Rosa Louise McCauley Parks was an African American civil rights activist whom the U.S. Congress later called the "Mother of the Modern-Day Civil Rights Movement."

On December 1, 1955 in Montgomery, Alabama, Parks, age 42, refused to obey bus driver James Blake's order that she give up her seat to make room for a white passenger. Her action was not the first of its kind: Irene Morgan, in 1946, and Sarah Louise Keys, in 1955, had won rulings before the U.S. Supreme Court and the Interstate Commerce Commission respectively in the area of interstate bus travel. Nine months before Parks refused to give up her seat, 15-year-old Claudette Colvin refused to move from her seat on the same bus system. But unlike these previous individual actions of civil disobedience, Parks's action sparked the Montgomery Bus Boycott.

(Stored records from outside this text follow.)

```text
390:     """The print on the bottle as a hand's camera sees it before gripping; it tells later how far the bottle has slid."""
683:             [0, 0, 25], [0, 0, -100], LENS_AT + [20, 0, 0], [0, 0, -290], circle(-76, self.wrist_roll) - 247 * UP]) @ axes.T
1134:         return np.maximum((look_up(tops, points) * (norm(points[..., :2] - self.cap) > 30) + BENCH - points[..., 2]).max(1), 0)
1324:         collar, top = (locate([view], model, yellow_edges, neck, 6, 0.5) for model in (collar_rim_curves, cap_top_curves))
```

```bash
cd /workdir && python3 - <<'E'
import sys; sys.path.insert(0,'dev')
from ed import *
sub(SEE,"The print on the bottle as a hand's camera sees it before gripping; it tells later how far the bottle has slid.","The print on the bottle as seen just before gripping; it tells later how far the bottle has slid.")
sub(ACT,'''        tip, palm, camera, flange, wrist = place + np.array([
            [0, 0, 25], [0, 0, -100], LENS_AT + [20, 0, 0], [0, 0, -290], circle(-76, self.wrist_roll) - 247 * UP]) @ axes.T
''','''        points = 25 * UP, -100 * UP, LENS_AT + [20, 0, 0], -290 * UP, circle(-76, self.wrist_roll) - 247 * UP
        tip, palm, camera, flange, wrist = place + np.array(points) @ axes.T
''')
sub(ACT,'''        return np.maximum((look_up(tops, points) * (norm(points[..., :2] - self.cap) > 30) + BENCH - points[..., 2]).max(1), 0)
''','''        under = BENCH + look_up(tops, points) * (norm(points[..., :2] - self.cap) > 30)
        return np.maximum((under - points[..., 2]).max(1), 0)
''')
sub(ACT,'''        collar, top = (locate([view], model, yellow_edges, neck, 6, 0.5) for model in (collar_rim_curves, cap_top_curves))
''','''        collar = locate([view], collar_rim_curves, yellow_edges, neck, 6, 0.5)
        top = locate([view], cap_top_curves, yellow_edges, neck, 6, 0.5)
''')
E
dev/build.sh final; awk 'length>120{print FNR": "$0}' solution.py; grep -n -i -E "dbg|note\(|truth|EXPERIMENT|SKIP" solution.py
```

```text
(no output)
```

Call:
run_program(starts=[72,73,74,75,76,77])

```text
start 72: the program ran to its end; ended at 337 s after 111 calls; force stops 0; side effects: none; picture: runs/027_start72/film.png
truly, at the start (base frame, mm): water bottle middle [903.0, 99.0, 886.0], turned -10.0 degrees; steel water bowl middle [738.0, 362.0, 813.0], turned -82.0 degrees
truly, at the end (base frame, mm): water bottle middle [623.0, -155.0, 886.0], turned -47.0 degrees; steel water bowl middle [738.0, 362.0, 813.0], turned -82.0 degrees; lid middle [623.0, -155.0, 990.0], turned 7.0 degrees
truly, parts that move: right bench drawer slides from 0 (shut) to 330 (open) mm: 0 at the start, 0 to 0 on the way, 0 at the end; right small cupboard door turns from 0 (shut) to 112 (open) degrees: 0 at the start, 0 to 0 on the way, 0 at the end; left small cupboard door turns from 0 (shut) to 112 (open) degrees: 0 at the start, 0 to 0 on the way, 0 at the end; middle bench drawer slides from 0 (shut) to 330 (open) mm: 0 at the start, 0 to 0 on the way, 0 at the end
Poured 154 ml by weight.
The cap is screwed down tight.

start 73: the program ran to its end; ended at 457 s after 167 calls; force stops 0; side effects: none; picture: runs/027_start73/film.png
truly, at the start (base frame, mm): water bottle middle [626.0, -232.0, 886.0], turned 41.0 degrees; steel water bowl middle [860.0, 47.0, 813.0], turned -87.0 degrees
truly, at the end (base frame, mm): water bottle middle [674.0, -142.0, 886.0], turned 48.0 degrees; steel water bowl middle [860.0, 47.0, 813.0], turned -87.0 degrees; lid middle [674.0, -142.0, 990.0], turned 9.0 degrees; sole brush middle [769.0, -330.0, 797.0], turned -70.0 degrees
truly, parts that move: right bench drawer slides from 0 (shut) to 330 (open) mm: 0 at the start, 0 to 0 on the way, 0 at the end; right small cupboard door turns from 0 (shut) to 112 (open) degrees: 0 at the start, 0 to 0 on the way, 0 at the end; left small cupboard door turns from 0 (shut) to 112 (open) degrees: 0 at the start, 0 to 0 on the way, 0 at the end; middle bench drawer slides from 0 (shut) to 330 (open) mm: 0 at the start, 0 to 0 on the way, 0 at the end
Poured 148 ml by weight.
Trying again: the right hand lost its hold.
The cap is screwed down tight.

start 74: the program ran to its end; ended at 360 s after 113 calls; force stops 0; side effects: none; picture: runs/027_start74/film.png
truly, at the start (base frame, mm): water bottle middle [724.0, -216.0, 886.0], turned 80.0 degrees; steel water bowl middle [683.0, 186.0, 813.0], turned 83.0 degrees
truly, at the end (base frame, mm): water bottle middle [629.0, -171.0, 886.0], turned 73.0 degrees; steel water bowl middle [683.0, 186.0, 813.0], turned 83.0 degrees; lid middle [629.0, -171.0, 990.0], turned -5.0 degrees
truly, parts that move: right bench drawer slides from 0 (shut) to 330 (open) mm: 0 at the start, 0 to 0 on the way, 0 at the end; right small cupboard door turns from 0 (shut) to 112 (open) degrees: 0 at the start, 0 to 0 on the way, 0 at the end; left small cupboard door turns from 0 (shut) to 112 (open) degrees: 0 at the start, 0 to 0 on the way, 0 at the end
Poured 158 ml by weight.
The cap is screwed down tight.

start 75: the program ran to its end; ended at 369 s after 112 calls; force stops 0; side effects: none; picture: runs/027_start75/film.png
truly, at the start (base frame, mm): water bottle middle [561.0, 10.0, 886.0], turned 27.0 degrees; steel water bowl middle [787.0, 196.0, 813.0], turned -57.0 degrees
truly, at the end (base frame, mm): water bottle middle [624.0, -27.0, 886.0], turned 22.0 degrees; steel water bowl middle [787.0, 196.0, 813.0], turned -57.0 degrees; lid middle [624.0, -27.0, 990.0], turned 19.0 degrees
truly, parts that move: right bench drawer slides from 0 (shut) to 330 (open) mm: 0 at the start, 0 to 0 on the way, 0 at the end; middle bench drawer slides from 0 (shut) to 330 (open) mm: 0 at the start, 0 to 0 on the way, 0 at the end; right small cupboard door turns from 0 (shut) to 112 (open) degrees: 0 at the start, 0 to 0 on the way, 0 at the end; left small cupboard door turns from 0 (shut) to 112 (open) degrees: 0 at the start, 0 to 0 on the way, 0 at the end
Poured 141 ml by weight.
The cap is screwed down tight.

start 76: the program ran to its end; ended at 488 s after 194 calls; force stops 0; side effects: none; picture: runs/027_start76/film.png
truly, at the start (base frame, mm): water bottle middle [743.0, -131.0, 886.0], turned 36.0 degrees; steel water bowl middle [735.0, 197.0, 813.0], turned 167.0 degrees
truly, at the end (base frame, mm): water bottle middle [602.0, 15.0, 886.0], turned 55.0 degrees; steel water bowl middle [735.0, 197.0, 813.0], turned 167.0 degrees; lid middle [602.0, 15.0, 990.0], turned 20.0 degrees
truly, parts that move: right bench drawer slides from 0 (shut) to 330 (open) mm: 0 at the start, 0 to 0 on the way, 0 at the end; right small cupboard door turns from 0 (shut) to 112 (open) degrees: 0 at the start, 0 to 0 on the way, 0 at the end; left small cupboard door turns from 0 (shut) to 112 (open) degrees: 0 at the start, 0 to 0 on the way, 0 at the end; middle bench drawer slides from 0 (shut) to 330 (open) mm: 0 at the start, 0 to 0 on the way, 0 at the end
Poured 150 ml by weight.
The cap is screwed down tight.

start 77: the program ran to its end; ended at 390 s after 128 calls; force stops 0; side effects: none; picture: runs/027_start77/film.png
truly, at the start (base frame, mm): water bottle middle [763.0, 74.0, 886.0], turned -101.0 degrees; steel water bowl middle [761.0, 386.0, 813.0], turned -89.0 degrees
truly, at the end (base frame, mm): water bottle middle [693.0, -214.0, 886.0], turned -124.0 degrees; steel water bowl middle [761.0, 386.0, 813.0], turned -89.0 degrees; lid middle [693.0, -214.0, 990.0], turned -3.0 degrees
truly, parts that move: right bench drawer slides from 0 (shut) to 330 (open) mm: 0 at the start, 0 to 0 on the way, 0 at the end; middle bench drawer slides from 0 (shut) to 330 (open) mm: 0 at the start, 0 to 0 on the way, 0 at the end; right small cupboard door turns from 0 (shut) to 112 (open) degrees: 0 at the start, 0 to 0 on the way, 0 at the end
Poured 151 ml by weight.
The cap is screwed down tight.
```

Parks's act of defiance became an important symbol of the modern Civil Rights Movement and Parks became an international icon of resistance to racial segregation. She organized and collaborated with civil rights leaders, including boycott leader Martin Luther King, Jr., helping to launch him to national prominence in the civil rights movement.

At the time of her action, Parks was secretary of the Montgomery chapter of the National Association for the Advancement of Colored People (NAACP) and had recently attended the Highlander Folk School, a Tennessee center for workers' rights and racial equality. Nonetheless, she took her action as a private citizen "tired of giving in". Although widely honored in later years for her action, she also suffered for it, losing her job as a seamstress in a local department store. Eventually, she moved to Detroit, Michigan, where she found similar work. From 1965 to 1988 she served as secretary and receptionist to African-American U.S. Representative John Conyers. After retirement from this position, she wrote an autobiography and lived a largely private life in Detroit. In her final years she suffered from dementia and became embroiled in a lawsuit filed on her behalf against American hip-hop duo OutKast.

Parks eventually received many honors ranging from the 1979 Spingarn Medal to the Congressional Gold Medal, a posthumous statue in the United States Capitol's National Statuary Hall. Her death in 2005 was a major story in the United States' leading newspapers. She was granted the posthumous honor of lying in honor at the Capitol Rotunda.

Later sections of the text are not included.